ニ人一部屋で、先に上がってニ段ベットの下段に仰向けに寝転がって少年ジャンプに下卑た笑いを響かせる兄貴に、ボンタンジャージに両手を突っ込んで部屋の壁に艶に凭れた坪口が、「明日首洗って待っとけや」
「あ~ん意味解らんわ」と弟を歯牙にも掛けない兄貴は雑誌から視線を外さない。
坪口は去年の夏休み以来、兄貴との衝突を避けてきた。それまでは、事ある毎にぶつかって兄貴に打ちのめされていた。兄貴としても逆らわなくなった弟に、腕力的に敵わないと悟って諦めたのだろうと高を括っていた。

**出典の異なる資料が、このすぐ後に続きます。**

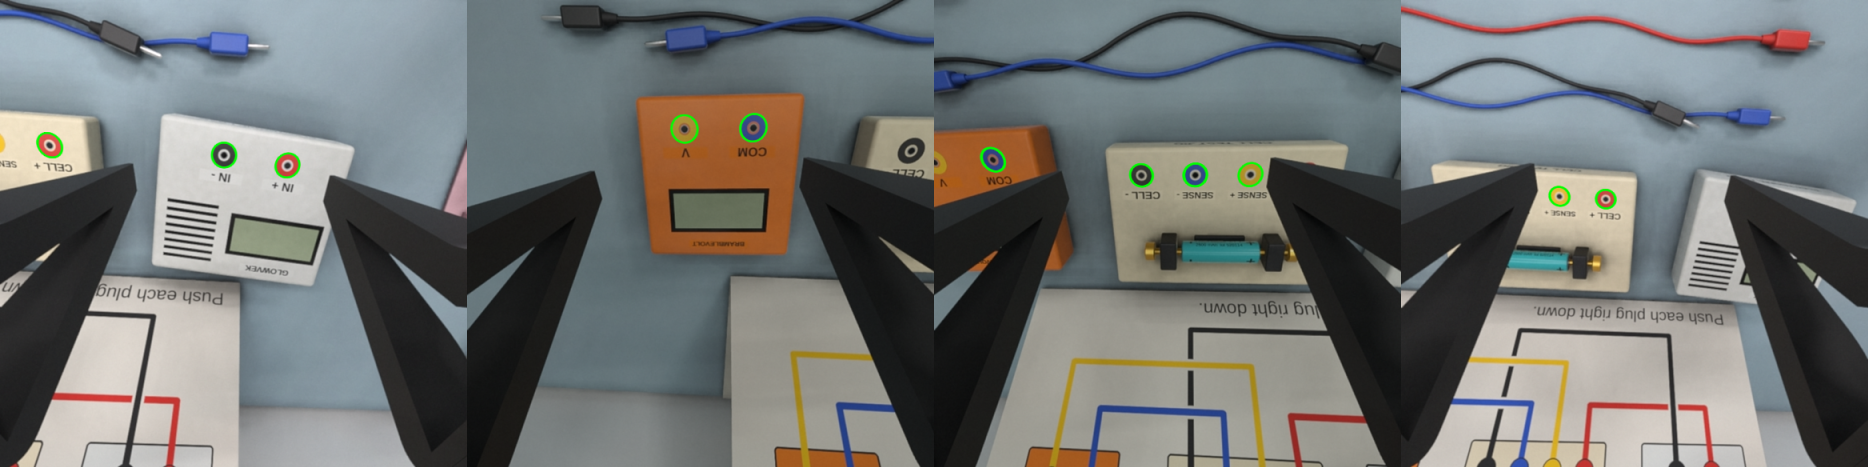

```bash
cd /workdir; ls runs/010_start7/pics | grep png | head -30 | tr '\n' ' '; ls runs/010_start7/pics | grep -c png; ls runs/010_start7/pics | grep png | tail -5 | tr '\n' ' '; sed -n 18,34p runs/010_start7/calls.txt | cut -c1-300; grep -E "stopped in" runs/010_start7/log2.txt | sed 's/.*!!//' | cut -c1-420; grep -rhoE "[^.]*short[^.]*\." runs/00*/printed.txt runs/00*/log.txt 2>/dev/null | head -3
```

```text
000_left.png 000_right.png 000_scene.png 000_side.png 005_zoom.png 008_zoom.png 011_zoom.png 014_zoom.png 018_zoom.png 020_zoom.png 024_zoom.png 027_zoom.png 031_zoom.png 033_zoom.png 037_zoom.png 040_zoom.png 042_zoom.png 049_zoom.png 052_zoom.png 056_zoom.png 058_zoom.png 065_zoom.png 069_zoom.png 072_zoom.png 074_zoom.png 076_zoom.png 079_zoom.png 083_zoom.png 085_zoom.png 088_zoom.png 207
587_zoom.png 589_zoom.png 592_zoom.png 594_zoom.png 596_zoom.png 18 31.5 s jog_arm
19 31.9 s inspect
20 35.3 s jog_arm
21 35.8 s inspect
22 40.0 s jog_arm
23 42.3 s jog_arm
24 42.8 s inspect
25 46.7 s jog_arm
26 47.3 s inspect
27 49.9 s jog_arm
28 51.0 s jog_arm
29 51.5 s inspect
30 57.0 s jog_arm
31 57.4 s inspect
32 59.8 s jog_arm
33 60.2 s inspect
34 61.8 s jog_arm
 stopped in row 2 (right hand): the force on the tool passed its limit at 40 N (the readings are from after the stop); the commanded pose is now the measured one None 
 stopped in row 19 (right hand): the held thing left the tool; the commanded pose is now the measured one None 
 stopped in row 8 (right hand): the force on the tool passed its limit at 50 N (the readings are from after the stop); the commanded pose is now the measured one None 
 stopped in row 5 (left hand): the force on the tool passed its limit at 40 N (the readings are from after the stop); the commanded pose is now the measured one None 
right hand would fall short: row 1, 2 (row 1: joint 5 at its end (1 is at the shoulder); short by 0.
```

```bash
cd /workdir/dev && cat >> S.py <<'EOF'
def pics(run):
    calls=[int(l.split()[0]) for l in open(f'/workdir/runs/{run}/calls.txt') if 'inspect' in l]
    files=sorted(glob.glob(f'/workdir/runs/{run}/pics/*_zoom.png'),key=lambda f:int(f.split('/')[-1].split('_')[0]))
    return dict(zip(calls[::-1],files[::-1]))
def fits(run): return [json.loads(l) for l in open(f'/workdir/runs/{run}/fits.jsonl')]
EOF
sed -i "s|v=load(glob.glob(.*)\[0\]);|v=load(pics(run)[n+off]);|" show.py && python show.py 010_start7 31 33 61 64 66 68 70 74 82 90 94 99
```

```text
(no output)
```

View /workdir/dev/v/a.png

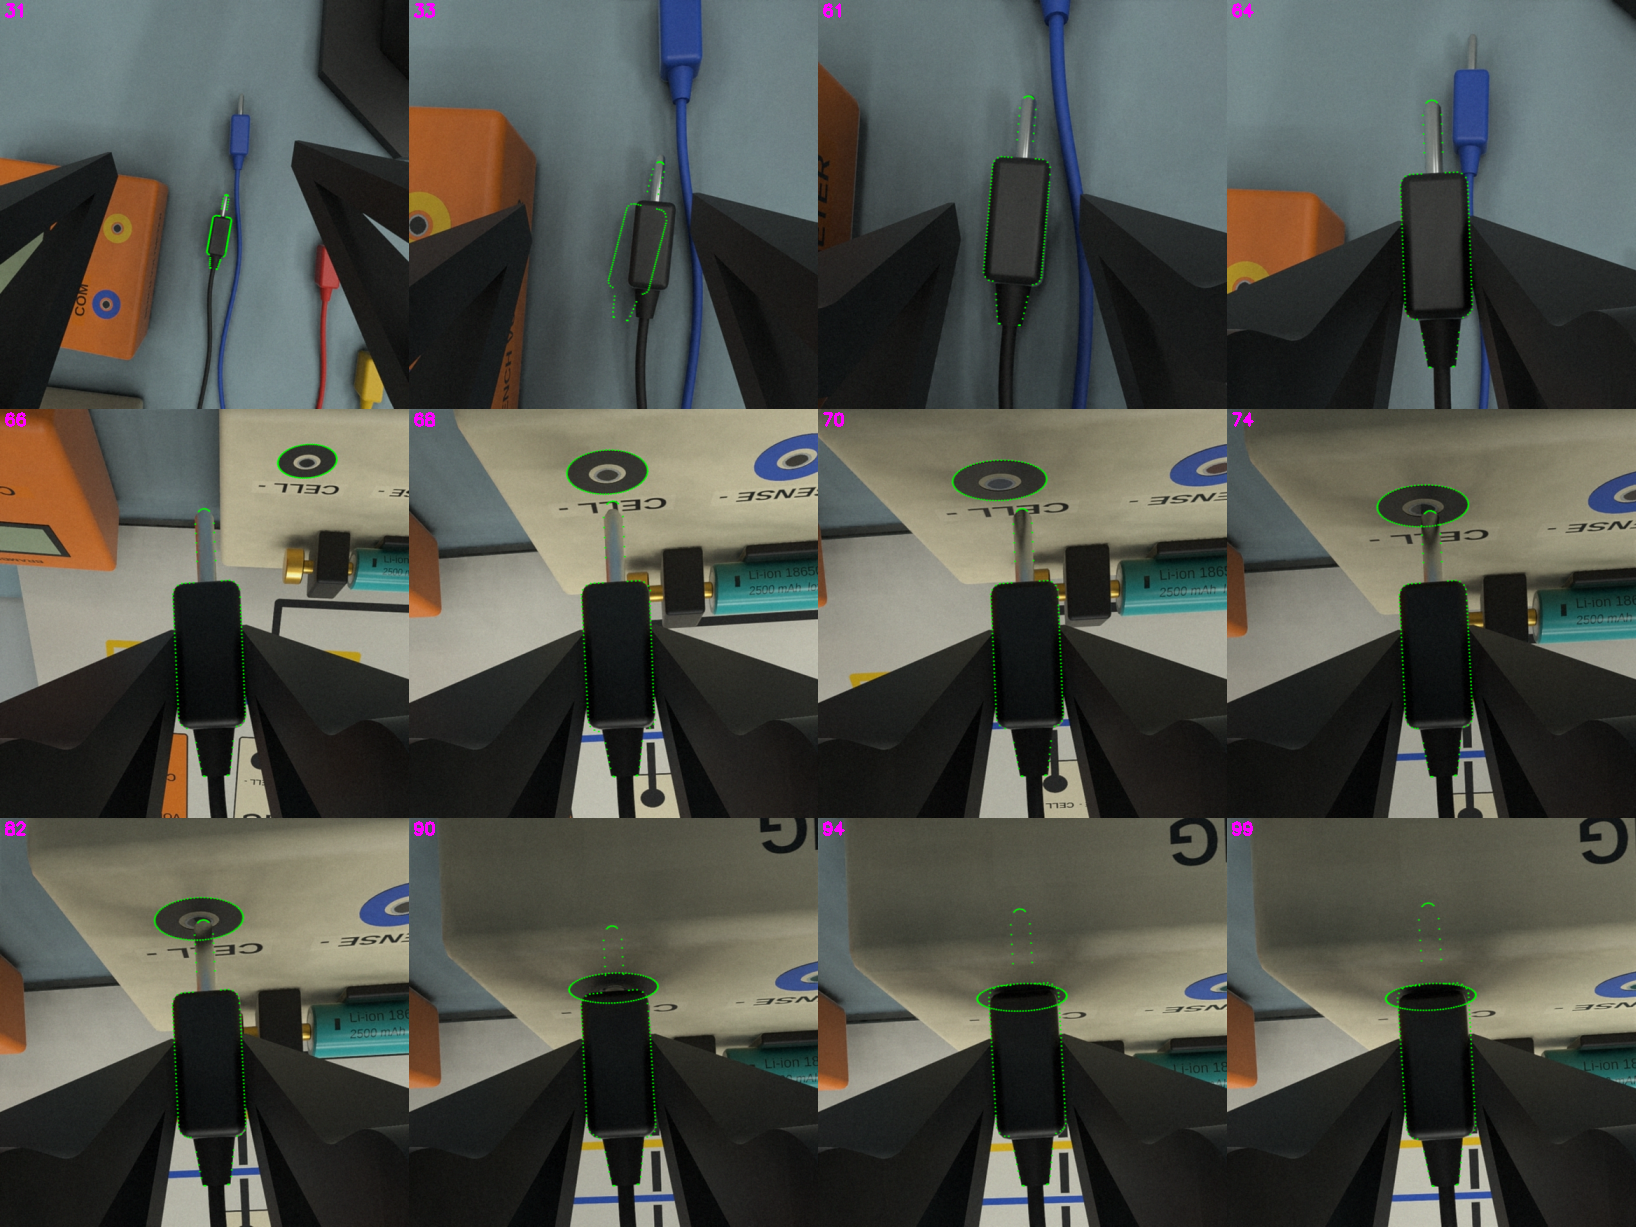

「馬鹿兄貴よ、もしかして俺がお前に尻尾巻いたち勘違いしとんやねぇか?」
この言葉には兄貴の耳朶がびくっと動く。上半身をやっと起こして、地を這うような低い声で、「ぁあこの負け犬、誰に向かって口利いとんじゃ」
「お前ぇ馬鹿か。こん部屋には俺とお前ぇだけじゃ。お前ぇに決まっとろうが」
途端、ベットから猛然と飛び出してきた兄貴が坪口の襟首を掴んで締め上げた。
「弟やと思うて俺が手加減するてろ思うなや!」
脅し文句が言い終わるや否や、坪口は浩紀譲りの強烈な膝蹴りを兄貴の鳩尾にぶち込んでやった。ぐふっと兄貴が襟首から手を放して腹を押さえて蹲る。兄貴は瞬間、驚愕の眼差しになった。油断していたとはいえ、今までの弟ではないその力量を悟る。今までと同じ感覚で接したら墓穴を掘るかもしれない。
でもそこは兄貴、威厳たっぷりに、「おう、少しは真面な喧嘩ができるようになったやねぇか」
「ならこっちも手加減なしや。望み通り今直ぐ殺してやるよ」と舌なめずりする。
対する坪口も不敵な笑みを浮かべて、「一応俺とお前は兄弟や。お前に敬意を表して明日学校でお前のグルーピーの前でタイマン張ってやんよ。そう死に急ぐなや」
弟にここまで言われたら兄貴としてはこの提案を飲まない訳にはいかない。
「分かったわ。タイマン受けてやんよ。お前ぇ命拾いしたな。そいも明日までやけどな」
兄貴は再び下卑た笑いを部屋に響かす。
幼少期からの鬱積した恨み、今すぐ晴らすのは坪口としても本望だ。だが、何事に於いても激情に任せず計画性を持たせて未来を有利に導くこと、これが影番の意向だ。慌てずとも、明日は衆人環視の下でやっと兄貴に引導を渡せる。ここまで自信をつけることができれたのは井本のお陰だ。実戦形式の喧嘩修行、耐え抜いたとき、坪口は誰にも負ける気がしなくなった。井本に頼んでくれた康太には感謝しかない。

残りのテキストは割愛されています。